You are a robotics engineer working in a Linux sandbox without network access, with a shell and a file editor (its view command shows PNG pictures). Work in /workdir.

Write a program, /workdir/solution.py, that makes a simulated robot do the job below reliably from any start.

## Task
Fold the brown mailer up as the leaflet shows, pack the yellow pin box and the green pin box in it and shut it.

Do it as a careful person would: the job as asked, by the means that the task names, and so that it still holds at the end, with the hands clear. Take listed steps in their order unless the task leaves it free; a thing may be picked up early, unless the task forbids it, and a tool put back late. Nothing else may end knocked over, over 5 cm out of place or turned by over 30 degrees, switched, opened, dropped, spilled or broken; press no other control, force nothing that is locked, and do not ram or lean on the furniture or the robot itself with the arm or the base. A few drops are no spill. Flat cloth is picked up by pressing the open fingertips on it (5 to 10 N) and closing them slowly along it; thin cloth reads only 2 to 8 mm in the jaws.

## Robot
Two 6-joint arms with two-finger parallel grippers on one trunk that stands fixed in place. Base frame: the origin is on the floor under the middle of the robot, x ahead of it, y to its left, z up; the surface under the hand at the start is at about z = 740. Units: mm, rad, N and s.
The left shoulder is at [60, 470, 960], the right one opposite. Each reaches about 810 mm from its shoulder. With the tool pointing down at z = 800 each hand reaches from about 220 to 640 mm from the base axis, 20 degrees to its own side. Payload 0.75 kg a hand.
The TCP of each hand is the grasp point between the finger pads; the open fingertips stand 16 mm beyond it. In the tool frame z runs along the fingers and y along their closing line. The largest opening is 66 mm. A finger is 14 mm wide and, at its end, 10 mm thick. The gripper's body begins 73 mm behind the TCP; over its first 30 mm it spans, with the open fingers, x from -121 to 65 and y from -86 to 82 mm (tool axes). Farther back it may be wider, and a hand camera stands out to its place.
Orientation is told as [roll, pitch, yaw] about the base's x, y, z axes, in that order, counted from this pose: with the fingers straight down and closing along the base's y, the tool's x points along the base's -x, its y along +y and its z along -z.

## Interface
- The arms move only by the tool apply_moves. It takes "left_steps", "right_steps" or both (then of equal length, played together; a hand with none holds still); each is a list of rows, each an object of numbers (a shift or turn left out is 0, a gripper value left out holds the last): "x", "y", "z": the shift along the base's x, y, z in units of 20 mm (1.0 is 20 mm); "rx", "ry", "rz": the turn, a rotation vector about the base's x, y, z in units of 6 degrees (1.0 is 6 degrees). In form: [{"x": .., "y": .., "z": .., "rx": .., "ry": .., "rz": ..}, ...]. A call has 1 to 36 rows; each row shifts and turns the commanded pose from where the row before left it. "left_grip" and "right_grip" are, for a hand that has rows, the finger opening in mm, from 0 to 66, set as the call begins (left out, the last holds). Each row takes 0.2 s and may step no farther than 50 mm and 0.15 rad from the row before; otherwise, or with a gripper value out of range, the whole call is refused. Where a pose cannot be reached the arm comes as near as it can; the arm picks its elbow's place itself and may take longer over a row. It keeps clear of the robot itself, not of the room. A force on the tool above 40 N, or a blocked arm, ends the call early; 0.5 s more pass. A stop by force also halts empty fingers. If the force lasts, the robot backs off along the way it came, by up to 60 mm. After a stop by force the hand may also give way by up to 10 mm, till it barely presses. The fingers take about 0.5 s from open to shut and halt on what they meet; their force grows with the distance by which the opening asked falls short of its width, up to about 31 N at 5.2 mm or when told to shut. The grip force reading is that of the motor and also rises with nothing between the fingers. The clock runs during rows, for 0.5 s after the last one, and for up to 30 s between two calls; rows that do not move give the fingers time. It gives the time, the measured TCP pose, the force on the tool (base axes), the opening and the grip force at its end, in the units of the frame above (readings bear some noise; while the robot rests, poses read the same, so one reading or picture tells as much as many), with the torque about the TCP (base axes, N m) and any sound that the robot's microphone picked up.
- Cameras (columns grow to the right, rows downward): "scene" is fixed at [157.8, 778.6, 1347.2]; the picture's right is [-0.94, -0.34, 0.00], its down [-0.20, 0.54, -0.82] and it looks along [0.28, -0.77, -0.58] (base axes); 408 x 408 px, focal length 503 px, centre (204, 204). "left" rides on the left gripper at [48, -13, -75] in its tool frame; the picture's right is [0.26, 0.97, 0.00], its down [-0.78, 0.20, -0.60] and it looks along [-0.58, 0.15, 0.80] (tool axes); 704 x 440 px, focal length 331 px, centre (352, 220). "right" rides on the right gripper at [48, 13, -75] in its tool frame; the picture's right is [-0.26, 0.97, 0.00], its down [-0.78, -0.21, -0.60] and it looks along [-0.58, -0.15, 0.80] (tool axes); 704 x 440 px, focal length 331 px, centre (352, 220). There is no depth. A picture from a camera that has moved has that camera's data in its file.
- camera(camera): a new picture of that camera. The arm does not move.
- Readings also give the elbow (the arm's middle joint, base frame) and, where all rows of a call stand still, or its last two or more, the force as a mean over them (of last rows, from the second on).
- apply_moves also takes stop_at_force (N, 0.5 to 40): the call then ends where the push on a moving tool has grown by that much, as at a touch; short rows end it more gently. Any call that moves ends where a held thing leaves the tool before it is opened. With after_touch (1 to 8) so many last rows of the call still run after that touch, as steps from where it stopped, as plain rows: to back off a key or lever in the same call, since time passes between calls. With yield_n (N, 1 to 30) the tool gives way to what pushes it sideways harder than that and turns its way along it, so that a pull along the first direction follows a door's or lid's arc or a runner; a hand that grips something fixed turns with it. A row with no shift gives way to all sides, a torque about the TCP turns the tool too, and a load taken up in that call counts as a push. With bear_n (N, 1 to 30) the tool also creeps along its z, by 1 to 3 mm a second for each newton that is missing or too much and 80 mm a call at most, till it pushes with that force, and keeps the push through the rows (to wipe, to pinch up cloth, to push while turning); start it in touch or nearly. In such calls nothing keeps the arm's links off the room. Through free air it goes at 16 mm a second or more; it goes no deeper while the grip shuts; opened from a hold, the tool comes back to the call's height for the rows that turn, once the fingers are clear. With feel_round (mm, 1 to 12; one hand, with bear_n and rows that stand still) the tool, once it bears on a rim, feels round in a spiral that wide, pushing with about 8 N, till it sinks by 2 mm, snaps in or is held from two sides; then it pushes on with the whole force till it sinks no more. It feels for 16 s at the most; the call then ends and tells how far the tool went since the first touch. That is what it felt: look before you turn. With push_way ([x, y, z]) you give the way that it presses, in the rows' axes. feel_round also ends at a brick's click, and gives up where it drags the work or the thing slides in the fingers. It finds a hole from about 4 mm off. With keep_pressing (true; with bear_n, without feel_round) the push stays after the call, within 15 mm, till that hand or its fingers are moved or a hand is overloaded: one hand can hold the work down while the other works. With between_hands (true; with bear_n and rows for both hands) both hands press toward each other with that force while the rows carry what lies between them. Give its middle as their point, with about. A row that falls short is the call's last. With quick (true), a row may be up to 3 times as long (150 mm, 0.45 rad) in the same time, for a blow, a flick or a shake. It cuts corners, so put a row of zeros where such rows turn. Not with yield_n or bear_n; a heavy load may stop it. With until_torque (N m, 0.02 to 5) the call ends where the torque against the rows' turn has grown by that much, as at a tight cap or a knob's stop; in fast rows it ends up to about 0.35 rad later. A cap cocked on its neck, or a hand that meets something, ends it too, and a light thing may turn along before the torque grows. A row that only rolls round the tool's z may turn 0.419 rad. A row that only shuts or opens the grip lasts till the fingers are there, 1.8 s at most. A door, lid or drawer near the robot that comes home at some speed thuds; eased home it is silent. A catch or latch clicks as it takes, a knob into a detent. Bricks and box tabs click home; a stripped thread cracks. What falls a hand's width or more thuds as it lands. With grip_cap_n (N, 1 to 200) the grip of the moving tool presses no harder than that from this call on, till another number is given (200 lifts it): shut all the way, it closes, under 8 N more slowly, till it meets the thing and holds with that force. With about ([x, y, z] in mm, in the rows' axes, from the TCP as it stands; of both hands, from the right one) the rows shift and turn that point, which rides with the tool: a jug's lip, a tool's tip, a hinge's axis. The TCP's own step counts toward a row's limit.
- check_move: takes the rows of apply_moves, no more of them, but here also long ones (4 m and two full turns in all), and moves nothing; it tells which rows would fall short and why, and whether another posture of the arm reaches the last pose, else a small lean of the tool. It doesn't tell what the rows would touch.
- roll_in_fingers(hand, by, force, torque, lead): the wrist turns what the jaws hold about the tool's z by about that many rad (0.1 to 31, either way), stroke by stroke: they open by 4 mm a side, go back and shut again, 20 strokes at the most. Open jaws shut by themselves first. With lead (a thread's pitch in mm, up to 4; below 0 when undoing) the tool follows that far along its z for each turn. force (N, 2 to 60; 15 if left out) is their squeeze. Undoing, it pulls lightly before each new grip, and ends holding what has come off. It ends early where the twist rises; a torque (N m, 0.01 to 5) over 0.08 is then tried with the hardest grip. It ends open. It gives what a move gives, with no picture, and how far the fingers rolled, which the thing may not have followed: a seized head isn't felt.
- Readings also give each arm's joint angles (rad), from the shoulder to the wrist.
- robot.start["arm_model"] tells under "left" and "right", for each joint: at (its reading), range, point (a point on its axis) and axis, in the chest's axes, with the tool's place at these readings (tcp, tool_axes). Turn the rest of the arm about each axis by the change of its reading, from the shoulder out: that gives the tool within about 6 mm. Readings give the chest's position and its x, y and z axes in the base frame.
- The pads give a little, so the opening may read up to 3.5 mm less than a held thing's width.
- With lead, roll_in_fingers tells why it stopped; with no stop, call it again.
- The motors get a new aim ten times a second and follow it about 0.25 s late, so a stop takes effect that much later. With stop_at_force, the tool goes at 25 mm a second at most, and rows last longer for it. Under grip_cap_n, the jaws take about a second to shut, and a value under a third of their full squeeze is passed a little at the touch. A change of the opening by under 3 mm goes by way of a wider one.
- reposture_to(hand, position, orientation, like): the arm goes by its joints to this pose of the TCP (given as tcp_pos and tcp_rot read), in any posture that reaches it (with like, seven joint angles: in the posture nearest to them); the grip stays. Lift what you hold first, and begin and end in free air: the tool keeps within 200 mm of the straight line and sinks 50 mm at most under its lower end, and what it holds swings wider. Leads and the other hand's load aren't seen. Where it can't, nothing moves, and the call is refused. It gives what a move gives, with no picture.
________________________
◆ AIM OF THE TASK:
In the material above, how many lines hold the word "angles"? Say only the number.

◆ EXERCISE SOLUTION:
2